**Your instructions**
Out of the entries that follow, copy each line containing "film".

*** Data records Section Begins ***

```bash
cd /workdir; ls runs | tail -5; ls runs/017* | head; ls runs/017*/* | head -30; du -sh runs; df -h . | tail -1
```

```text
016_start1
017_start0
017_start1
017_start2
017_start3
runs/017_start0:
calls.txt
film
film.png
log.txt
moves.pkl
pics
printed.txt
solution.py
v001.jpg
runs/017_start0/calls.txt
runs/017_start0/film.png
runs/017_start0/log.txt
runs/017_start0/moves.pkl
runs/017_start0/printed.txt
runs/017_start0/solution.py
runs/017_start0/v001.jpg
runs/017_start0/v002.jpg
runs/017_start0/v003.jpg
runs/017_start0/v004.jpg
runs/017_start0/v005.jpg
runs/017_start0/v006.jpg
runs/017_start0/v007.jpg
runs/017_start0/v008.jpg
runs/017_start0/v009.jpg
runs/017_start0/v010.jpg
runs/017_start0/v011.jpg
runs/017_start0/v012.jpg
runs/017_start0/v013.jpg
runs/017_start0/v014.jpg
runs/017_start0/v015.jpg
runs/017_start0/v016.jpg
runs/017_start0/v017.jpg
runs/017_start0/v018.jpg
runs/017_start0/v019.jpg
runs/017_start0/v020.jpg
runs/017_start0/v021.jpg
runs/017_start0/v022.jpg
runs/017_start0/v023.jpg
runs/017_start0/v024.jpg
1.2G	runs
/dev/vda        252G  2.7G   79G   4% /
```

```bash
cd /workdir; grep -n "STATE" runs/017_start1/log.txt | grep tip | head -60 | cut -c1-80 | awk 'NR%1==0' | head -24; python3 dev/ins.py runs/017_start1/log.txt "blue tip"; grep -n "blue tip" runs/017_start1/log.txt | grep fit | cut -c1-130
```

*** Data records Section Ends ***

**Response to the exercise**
film
film.png
runs/017_start0/film.png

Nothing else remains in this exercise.